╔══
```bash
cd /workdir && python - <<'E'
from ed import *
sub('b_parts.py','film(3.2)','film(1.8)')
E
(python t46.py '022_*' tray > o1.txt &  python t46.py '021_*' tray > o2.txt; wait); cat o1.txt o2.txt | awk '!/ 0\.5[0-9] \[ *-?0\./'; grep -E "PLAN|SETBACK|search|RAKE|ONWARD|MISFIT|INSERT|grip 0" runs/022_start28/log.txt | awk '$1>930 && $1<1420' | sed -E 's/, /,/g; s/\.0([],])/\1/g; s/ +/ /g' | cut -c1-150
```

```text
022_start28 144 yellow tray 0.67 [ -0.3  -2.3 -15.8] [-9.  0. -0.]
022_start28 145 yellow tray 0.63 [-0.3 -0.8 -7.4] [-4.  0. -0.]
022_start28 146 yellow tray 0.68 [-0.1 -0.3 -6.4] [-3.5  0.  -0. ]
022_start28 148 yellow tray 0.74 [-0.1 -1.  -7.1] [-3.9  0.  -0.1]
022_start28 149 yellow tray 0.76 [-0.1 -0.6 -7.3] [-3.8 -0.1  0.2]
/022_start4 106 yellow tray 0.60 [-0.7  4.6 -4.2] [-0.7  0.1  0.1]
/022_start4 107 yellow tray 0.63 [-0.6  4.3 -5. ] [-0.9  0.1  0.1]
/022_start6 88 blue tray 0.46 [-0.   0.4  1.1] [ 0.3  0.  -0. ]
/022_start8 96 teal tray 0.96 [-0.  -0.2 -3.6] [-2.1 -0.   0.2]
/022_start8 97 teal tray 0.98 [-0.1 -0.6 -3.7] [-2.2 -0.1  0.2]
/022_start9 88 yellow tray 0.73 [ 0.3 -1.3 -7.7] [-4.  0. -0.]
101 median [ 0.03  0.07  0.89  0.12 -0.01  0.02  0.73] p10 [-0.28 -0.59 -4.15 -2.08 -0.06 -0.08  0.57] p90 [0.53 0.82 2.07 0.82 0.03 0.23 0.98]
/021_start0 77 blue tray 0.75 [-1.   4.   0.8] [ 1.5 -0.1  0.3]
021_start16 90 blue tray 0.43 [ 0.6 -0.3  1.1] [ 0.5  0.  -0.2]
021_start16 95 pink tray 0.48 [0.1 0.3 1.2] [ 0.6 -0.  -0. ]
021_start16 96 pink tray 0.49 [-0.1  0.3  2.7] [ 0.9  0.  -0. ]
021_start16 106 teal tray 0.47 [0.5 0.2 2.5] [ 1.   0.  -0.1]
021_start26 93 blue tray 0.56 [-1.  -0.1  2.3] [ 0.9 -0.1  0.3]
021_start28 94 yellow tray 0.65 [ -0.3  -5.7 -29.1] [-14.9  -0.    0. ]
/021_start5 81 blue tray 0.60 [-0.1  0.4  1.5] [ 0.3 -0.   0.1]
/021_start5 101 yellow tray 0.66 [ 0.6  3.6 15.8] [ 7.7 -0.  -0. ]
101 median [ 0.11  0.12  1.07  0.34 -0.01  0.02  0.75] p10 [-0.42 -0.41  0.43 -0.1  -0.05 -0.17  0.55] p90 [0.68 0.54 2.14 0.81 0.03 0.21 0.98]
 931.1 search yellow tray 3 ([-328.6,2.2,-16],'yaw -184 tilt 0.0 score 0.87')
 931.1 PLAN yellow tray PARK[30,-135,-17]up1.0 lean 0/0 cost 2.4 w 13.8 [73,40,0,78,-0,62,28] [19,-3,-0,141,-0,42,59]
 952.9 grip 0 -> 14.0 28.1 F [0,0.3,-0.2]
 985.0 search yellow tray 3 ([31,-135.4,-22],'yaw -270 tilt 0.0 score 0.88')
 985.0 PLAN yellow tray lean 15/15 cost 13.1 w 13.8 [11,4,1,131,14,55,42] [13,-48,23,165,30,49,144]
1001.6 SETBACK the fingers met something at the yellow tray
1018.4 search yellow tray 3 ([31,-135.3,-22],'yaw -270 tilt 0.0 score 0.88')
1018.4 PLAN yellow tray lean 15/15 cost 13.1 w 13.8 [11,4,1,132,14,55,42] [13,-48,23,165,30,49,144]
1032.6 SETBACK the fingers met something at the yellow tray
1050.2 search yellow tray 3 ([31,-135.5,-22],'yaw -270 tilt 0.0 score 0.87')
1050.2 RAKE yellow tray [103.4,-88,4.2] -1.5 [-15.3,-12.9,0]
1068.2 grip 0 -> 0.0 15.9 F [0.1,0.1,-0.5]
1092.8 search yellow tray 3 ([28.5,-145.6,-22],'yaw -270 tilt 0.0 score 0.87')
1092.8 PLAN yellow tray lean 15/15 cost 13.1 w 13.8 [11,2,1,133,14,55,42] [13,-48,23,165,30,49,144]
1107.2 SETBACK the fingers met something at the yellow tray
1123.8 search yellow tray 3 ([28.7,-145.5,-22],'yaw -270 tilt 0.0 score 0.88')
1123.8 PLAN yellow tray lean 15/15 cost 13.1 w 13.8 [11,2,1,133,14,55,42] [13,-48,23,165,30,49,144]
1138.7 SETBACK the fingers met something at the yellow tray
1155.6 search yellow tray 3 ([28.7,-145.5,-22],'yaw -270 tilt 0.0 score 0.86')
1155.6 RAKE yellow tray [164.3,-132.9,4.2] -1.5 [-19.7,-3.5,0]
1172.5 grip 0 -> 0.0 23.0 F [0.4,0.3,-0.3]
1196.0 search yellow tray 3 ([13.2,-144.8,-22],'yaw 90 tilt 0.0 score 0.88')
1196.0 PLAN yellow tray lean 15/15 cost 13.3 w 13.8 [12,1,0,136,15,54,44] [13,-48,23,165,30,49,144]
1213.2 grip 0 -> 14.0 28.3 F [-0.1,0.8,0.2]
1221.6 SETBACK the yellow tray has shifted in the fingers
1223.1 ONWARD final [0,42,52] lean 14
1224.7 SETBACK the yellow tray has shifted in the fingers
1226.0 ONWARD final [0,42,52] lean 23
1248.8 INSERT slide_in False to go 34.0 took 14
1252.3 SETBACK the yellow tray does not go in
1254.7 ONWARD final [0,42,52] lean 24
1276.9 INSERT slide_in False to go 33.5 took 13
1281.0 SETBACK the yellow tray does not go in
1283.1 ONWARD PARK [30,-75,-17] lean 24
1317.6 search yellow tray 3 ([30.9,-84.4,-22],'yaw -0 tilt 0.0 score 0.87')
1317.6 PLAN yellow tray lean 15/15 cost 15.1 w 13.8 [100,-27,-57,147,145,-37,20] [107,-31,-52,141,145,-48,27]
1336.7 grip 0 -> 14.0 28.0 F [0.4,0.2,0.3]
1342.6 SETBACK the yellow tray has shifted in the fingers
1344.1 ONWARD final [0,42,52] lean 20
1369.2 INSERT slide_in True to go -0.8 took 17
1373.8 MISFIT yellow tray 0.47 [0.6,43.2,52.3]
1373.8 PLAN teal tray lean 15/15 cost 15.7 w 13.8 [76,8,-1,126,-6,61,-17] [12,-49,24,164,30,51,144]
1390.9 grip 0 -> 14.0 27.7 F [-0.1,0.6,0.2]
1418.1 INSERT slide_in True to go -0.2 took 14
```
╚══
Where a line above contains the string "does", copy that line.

1252.3 SETBACK the yellow tray does not go in
1281.0 SETBACK the yellow tray does not go in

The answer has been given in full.